Du côté israélien, afin de réduire la vulnérabilité induite par l’asymétrie, le gouvernement renforce ses relations commerciales avec des partenaires situés en dehors de l’Union européenne : les exportations israéliennes vers l’UE ont certes connu une croissance de 2,3% ces quatre dernières années, mais cette croissance s’est montée à 4,2% pour ses exportations avec le reste du monde.
Le traité de Lisbonne
L’UE a inscrit l’obligation de cohérence dans le Traité de Lisbonne qui stipule que l’Union « veille à la cohérence entre les différents domaines de son action extérieure et entre ceux-ci et ses autres politiques ». Cela concerne donc évidemment sa politique commerciale. Il semblerait dès lors inconcevable que la politique économique ou commerciale de l’UE l’emporte sur le respect des droits de l’homme et du droit international et des positions politiques de l’UE qui en découlent.

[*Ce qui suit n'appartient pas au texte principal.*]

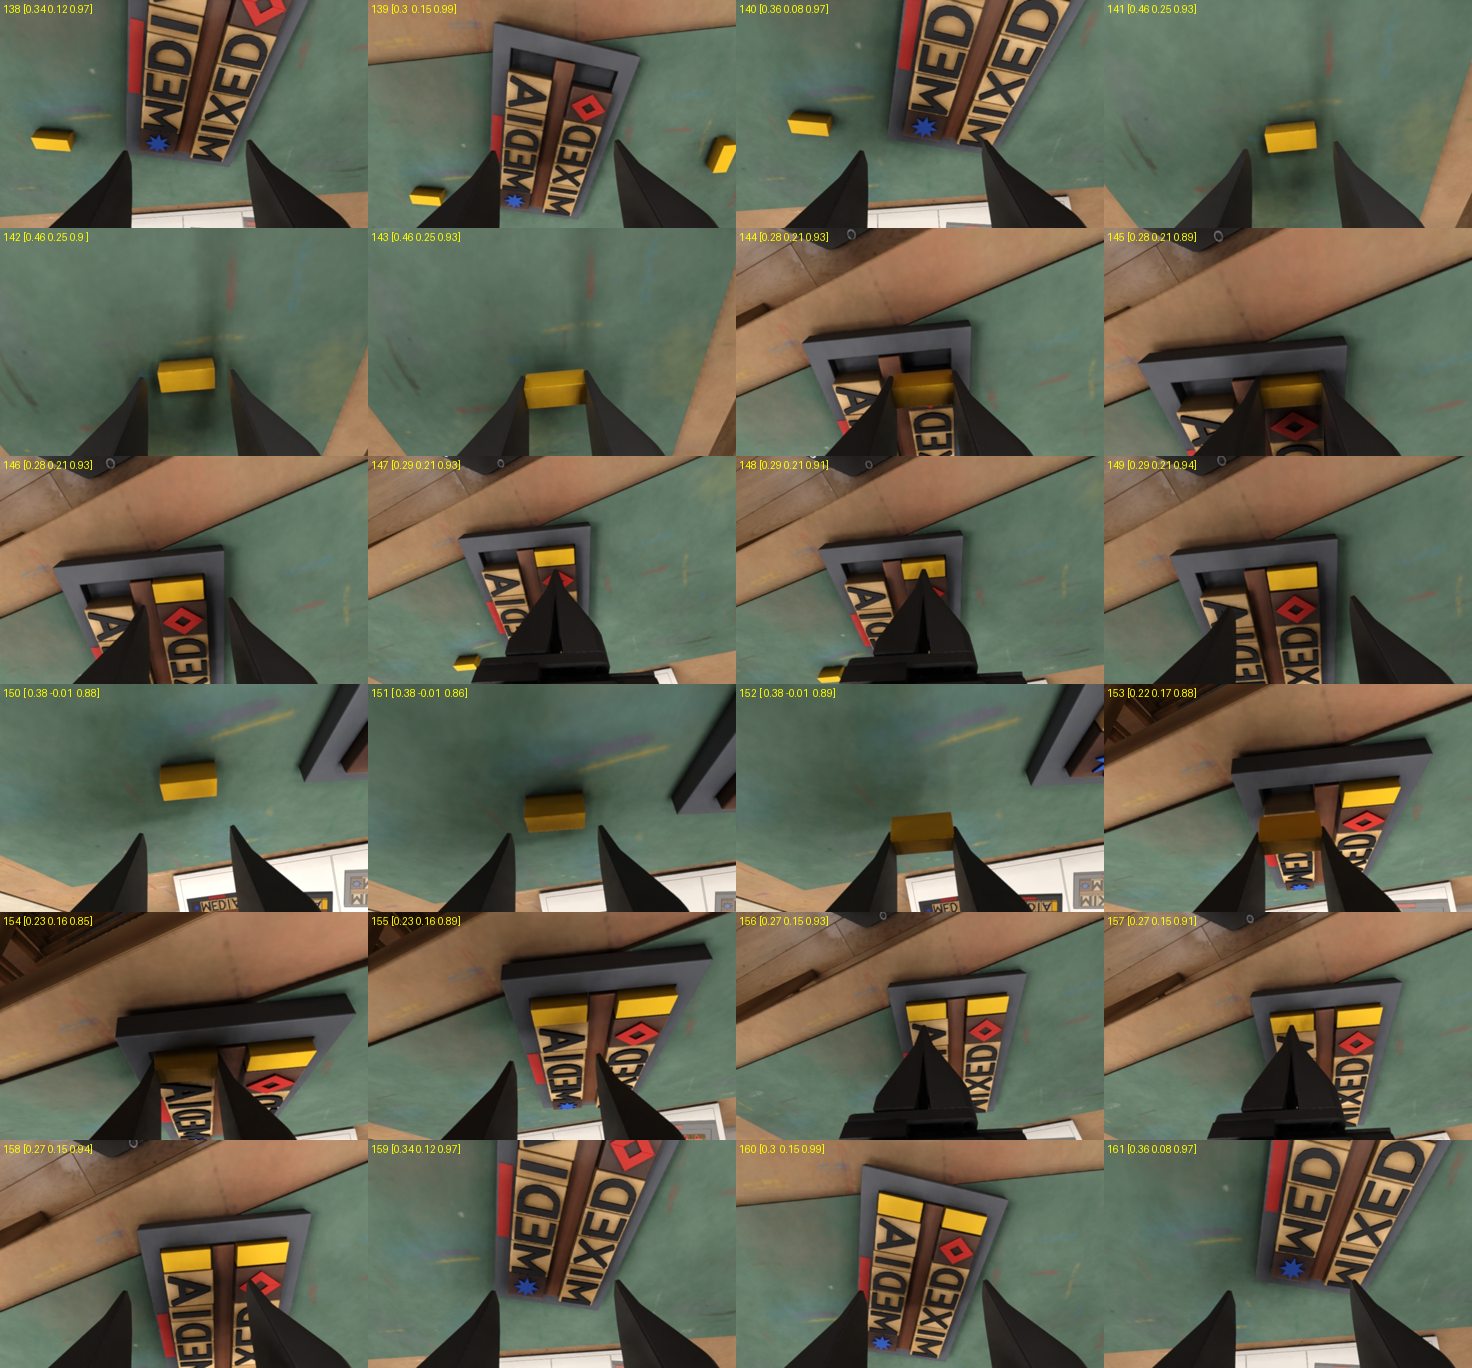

Et pourtant, au lieu de conditionner ses accords de libre-échange avec Israël à des avancées dans le processus de paix, l’UE négocie, dans le cadre de l’Accord d’association, des mesures qui vont libéraliser davantage leurs échanges (accord de libéralisation sur l’agriculture et la pêche, en 2009), rapprochement des législations (ACAA, en cours), échange des données personnelles des consommateurs (février 2011) et différents programmes de jumelage visant à faciliter l’introduction de l’acquis communautaire par Israël.
En conclusion, Israël est tributaire, pour au moins un quart de ses exportations, de l’UE. Les sanctions commerciales constituent donc un outil de pression efficace mais devraient s’inscrire dans une politique de sanctions globale. Elles sont dûment justifiées, non seulement par le droit international mais également par les dispositions adoptées par l’UE elle-même. Encore une fois, ce qui est en jeu, c’est la cohérence même de l’UE et son aptitude à se positionner en tant qu’acteur politique réellement influent en dépassant sa politique simplement déclaratoire qu’elle s’évertue pourtant à renforcer par l’adoption de nouveaux instruments venant s’ajouter aux déclarations, positions, résolutions, dispositions, documents de référence,… adoptés. En inscrivant dans ses Traités l’obligation de cohérence, tout en poursuivant des politiques en contradiction manifeste avec celle-ci, l’UE se décrédibilise à la fois auprès des citoyens européens dont elle prétend vouloir être proche et des sociétés civiles de l’autre côté de la Méditerranée qu’elle prétend soutenir dans leur lutte pour plus de justice et de démocratie.
Katarzyna Lemanska
[1] Toutes les données proviennent de la Commission européenne et sont disponibles sur http://trade.ec.europa.eu/doclib/docs/2006/september/tradoc_113402.pdf
[2] Les données « totales » portent sur les échanges de l’UE avec le reste du monde. Les données d’échanges intra-UE sont exclues.